Hope you’re all rallying in preparation for this Yuletime celebration; I know I’m ready to receive all and any puddings that get thrown my way. Yup, I’m still recovering from the thrill of finishing my novel ONE THREE ONE and even basking somewhat in its positive reception by Faber & Faber’s Head of Fiction. No, I’m not crowing about having concluded this motherlode, but ‘Hunter S. Thompson meets Robert Graves’ was the description flying out of Faber’s offices last week, so – er – Look out! In the meantime, the end of this project – five years in the conceiving and writing – ensures that we can now leave Yatesbury after 18 long years. My daughters Albany and Avalon have most serpently enjoyed growing up in comparative seclusion, but all of us have a yen to get out and travel again! Yowzah!

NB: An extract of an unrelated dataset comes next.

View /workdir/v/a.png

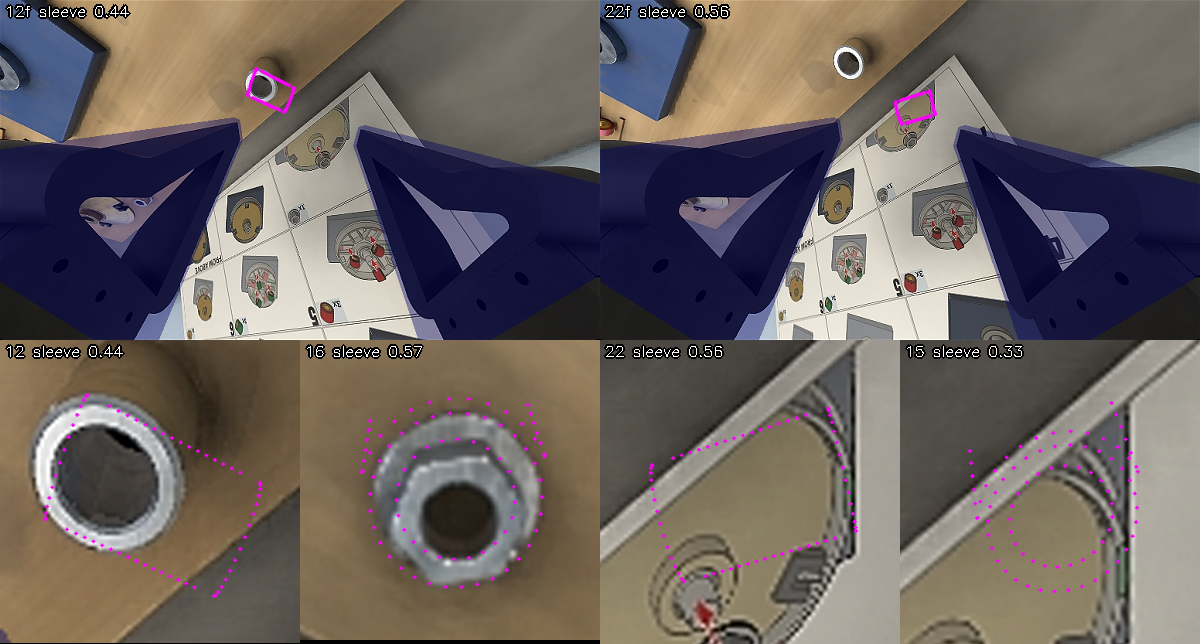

PODEROSO SE ALZA EN MY by Pylar

Righty ho, let’s get over to the December Reviews Section, where Pole Position goes to PODEROSO SE ALZA EN MY by Spain’s epic quartet Pylar. Kiddies, if you have one CD’s worth of cash spare this X‑Mass, make this your only goal. For this magnificent record – released on the superb Knockturne label – brought me close to resurrecting my old Album of the Month! That good? Yup, THAT good! Exhibiting that same vast Mithraic sense of ritual that made the Orthodox debut so incredible, PODEROSO SE ALZA EN MY moves through such a deft series of Mediterranean moves that it seems to me that Pylar have left any northern rock consciousness behind. Instead, Pylar inhabit a soundscape closer to Japanese or even Chinese performance music. Monkish vocals, demonic vocals, shamanic dervish vocals: but always vocals lie at the heart of their sound. Yes, there are seven tracks. But as each segues seamlessly into the next, the effect is as fluid and complete as The Residents’ epic ESKIMO, though about five times better. Bravo gentlemen! Superb and essential!

SICK ON MY JOURNEY by Haikai No Ku

Next up, take a listen to the sonic devastation of SICK ON MY JOURNEY by power trio Haikai no Ku, whose wall-of-noise and Titanic celebrations of Midrange are a joy to behold. Despite their fake Japanese name and scrupulous attention to overdubbing, this bunch is entirely itself, bearing all the Matamps-Thrown-Down-Elevator-Liftshafts sonic attack of Les Rallizes Dénudés, but without the supremely IQ-lessness of Mizutani’s cohorts – truly the Billy Talbots of the Underground. Indeed, although the Dutch record company Burning World claim that this band plays ‘Death Toll Blues’ in the vein of Mizutani’s finest and Kawabata’s Mainliner, please be aware that this is something of a red herring. For musically at least Haikai no Ku exhibit none of the pre-teen pedestrian Lümpenhippy Velvetsisms that Mizutani requires in order to clear his psychic custard (hell, this drummer sounds like he’s got a whole kit!), nor even any of the post-Blue Cheer, sub-High Rise wipe-outs of Kawabata Makoto’s transcendental Mainliner. But fear not, my kiddies, for instead, Haikai no Ku present us with their very own brand new trip AND it’s just as stupid and petulantly ramalaming as any of the aforemenched. So grab this slice of brown vinyl with its free CD and dig dig dig it! Stuperb debut LP, gentlemen!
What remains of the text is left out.